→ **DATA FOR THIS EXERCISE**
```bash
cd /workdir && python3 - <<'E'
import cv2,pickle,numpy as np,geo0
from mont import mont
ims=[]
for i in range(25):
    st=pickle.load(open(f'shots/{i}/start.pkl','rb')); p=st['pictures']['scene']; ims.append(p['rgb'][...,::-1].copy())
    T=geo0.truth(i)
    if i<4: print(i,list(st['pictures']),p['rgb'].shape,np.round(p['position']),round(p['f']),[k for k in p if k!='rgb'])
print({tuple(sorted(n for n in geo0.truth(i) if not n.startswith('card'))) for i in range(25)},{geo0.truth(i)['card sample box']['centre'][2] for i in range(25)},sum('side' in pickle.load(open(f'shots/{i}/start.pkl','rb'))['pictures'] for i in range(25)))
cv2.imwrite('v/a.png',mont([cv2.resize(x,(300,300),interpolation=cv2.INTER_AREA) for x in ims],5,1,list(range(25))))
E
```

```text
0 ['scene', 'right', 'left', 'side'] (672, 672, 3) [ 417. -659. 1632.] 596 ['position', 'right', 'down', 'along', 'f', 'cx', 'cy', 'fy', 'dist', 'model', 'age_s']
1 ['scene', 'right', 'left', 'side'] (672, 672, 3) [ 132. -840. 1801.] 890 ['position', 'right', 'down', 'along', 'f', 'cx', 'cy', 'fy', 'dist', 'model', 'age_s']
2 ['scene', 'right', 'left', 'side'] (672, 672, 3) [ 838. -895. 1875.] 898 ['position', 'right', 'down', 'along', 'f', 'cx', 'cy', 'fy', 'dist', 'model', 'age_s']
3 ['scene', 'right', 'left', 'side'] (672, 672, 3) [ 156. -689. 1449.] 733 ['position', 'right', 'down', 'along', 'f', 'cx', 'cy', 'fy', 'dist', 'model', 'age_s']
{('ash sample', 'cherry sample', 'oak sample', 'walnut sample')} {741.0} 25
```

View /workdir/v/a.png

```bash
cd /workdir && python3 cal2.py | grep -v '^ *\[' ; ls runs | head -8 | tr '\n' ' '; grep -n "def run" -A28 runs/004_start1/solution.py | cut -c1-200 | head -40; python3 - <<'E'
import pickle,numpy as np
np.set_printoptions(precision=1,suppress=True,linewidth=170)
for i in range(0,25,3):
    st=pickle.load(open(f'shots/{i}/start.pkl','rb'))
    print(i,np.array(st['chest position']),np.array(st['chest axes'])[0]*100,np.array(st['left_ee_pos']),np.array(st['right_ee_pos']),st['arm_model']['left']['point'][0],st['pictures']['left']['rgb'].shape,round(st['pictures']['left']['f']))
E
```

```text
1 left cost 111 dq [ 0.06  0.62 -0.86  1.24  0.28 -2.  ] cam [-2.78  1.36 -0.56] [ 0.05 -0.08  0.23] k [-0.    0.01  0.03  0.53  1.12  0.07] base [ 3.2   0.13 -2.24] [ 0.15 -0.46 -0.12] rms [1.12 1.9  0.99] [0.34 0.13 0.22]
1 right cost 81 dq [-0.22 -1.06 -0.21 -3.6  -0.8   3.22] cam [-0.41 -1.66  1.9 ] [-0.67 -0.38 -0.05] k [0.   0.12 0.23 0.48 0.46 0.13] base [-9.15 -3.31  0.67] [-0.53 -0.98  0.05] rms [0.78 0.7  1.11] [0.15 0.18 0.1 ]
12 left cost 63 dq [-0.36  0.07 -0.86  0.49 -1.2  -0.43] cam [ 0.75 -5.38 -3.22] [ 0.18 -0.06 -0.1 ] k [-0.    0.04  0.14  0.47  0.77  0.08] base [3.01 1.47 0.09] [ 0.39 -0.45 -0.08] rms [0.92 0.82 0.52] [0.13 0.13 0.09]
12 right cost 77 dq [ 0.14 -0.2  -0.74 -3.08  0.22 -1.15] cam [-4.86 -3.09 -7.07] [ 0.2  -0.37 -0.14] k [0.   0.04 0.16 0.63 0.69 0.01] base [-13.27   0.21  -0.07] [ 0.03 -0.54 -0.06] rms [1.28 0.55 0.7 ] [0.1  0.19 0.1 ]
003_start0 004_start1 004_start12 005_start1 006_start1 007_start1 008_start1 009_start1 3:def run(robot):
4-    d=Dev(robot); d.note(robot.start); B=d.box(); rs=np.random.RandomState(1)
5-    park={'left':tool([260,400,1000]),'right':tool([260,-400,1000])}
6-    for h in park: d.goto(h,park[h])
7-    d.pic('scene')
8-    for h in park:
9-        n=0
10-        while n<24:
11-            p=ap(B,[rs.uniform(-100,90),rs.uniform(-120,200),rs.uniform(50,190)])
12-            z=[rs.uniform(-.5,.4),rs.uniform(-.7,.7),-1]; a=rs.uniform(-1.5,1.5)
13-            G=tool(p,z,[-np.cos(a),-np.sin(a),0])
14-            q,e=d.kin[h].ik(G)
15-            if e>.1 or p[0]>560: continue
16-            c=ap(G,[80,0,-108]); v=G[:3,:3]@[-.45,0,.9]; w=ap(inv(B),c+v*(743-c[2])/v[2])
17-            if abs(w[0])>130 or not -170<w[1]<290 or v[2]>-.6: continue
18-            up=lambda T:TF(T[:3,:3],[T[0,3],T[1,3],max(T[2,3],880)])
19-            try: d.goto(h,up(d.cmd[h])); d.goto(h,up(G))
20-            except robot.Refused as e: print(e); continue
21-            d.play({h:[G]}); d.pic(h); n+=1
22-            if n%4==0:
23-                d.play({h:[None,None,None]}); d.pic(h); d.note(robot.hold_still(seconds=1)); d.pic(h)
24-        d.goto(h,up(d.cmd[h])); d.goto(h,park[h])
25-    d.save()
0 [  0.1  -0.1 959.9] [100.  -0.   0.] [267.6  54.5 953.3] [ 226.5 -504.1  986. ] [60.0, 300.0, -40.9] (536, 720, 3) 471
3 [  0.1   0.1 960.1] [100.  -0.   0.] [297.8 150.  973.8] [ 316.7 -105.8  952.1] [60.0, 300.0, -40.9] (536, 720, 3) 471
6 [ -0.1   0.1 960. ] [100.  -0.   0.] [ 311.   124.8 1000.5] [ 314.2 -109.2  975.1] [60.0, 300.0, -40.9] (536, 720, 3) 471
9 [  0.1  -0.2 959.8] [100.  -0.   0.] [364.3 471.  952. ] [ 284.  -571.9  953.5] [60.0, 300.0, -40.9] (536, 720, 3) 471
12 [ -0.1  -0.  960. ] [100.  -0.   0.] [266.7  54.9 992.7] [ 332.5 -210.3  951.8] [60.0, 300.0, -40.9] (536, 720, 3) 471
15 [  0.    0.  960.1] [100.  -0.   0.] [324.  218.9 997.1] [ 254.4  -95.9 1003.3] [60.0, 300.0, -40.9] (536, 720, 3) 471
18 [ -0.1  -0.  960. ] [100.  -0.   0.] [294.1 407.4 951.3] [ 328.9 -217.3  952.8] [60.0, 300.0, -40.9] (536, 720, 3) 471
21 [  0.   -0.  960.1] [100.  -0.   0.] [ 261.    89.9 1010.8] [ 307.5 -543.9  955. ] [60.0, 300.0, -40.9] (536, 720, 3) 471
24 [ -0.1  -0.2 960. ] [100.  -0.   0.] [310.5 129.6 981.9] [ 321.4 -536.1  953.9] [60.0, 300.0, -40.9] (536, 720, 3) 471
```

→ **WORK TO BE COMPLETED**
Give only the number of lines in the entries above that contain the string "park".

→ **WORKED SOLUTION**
4